WHO warns about richer countries monopolising Covid-19 vaccine

world health organisation chief

On 18 January, leader of the World Health Organisation (WHO) warned of the moral consequences of the Covid-19 vaccine rollout. Richer countries are monopolising the jab and developing countries are paying the price.  

“The world is on the brink of a catastrophic moral failure. The price of this failure will be paid in lives and livelihoods of those living in the world’s poorest countries,” warned Tedros Adhanom Ghebreyesus, Director-General of the World Health Organisation.


He addressed the Executive Committee of the United Nations office in Geneva, condemning the selfishness of richer countries and criticising vaccine manufacturers. The Director-General disagreed with the current approach taken by manufacturers, which is to only seek approval for use from regulatory agencies in wealthier nations. According to him, WHO should be the body to approve vaccines and declare them safe to administer in all countries. The new British Covid-19 variant serves as a reminder of the need for a quick and fair global distribution of the vaccine.

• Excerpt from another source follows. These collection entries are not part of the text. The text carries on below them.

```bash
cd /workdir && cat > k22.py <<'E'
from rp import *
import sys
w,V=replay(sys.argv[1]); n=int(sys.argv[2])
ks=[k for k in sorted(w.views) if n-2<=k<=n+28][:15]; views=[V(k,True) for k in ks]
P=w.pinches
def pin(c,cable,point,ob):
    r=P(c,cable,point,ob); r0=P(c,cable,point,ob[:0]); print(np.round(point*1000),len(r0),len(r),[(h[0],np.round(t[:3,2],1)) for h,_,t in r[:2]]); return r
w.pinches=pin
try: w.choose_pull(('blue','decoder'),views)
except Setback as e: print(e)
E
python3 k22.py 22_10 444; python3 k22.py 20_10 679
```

39 million doses for rich countries versus 25 in one poor country

Across 49 rich countries, 39 million doses of the Covid-19 vaccine have already been administered. However, the leader of the World Health Organisation lamented that “in one of the world’s poorest countries, only 25 doses have been administered.” He went on to clarify, without naming the country, that “this figure is not 25 million, not 25,000, but simply 25.”

The Princely government in Monaco is a huge advocate of equality and works in close partnership with WHO. In May last year, Prince Albert II attended the virtual event “Coronavirus Global Response“. Set up by the European Union, the initiative aimed to establish a coordinated global response to the coronavirus pandemic.